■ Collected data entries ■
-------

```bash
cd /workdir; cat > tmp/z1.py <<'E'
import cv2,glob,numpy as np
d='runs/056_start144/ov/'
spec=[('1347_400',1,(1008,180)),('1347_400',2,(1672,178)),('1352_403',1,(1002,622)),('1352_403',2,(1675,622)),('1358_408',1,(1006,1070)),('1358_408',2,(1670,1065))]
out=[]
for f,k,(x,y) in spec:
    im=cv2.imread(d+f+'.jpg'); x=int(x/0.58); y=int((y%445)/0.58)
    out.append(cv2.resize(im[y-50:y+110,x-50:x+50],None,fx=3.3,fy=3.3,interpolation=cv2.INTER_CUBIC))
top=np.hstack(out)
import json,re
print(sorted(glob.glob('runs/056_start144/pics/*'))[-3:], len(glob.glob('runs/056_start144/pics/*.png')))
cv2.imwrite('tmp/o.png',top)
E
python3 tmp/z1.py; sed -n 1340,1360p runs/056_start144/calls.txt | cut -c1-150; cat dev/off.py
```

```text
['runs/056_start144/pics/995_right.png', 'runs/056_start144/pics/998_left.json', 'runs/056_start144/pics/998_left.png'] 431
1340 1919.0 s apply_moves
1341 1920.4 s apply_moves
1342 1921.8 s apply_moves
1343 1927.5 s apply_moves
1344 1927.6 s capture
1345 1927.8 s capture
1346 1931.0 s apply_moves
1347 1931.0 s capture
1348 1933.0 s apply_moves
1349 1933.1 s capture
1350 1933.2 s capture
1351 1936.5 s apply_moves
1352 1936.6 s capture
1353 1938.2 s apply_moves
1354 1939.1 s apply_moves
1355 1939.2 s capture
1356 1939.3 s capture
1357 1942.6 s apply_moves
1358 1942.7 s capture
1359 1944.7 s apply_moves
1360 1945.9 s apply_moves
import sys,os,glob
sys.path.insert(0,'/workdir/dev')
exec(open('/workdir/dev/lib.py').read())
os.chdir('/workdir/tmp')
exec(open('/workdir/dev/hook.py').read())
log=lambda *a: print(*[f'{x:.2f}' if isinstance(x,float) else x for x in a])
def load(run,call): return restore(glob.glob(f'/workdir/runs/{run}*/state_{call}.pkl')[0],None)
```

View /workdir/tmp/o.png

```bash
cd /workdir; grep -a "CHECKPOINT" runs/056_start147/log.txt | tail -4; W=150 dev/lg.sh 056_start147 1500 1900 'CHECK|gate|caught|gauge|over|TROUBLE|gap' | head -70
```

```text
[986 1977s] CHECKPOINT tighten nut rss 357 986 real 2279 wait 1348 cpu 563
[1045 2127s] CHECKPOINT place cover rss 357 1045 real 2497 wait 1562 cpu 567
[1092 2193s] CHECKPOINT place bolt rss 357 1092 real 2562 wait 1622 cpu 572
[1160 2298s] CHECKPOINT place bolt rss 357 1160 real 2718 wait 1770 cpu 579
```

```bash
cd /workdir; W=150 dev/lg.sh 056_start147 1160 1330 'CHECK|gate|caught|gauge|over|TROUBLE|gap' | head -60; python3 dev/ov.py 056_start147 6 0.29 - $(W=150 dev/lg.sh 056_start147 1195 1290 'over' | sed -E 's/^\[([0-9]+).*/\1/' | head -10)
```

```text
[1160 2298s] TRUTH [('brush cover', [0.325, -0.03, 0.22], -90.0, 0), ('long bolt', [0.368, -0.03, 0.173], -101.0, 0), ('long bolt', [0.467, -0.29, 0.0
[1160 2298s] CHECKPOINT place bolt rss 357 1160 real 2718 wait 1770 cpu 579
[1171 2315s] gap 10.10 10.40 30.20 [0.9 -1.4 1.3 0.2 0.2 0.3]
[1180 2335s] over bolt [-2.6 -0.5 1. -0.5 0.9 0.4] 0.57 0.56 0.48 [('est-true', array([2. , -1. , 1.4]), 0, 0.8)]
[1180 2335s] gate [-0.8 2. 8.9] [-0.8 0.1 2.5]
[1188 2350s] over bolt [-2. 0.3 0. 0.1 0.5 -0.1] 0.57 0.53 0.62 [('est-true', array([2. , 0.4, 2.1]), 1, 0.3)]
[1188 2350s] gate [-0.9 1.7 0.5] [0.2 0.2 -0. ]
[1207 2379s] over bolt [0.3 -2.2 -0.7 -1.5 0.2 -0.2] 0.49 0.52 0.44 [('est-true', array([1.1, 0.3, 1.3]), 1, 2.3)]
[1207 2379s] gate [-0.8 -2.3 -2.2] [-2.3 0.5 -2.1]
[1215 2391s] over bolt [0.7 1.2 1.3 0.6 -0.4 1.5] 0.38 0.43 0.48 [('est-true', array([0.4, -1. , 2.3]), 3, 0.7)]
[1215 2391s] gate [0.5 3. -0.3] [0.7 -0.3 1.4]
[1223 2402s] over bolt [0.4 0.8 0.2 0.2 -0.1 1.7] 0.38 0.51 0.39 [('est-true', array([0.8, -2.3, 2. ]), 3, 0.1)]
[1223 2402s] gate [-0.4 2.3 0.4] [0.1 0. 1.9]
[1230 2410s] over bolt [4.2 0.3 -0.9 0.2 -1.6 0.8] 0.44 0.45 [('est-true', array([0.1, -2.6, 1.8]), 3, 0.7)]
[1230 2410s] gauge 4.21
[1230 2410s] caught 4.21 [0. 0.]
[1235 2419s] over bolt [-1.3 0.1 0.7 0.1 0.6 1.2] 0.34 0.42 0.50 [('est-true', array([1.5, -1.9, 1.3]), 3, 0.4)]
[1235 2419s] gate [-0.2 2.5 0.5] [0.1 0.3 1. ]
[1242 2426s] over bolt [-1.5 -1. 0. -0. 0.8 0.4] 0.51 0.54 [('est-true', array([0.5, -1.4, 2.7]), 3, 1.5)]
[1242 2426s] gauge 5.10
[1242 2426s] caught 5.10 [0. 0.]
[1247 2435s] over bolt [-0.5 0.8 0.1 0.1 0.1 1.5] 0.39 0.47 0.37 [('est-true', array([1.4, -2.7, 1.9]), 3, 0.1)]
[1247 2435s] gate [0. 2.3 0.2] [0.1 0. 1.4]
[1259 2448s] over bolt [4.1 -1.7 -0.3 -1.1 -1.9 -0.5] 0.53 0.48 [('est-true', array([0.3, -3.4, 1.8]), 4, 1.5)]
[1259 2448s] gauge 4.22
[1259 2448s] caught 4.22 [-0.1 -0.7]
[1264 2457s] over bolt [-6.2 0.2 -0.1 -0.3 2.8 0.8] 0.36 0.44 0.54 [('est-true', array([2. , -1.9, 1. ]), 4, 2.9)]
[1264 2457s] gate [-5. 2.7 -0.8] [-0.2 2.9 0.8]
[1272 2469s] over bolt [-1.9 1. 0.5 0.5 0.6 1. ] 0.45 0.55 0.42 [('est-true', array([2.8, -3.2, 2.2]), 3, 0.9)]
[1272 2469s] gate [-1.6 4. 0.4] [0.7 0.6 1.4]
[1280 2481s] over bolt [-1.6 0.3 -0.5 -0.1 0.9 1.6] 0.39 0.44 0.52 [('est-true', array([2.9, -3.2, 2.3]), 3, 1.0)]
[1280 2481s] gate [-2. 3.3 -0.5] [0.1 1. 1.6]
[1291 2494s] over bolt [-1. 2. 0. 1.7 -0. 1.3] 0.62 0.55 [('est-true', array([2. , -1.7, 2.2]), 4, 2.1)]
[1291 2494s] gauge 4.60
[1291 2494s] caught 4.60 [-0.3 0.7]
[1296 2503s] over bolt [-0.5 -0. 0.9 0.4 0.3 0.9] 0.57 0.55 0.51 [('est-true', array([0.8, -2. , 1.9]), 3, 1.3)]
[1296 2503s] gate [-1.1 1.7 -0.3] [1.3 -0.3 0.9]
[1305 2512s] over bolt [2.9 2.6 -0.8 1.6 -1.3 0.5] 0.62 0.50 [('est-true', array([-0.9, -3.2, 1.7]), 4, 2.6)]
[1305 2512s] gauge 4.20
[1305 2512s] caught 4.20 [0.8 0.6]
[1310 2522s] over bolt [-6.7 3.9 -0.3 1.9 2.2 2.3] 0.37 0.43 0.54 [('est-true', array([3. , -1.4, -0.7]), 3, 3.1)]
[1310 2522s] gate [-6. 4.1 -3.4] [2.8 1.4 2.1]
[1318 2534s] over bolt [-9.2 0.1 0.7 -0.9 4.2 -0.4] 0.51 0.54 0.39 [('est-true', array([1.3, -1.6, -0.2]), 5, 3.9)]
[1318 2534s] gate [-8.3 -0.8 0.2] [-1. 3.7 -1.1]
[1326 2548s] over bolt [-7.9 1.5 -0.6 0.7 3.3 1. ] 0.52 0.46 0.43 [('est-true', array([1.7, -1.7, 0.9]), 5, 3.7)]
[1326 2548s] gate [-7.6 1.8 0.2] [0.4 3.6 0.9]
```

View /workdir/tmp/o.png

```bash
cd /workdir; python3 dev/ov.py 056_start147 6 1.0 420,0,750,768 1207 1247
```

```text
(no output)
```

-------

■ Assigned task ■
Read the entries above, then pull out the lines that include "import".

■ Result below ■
import cv2,glob,numpy as np
import json,re
import sys,os,glob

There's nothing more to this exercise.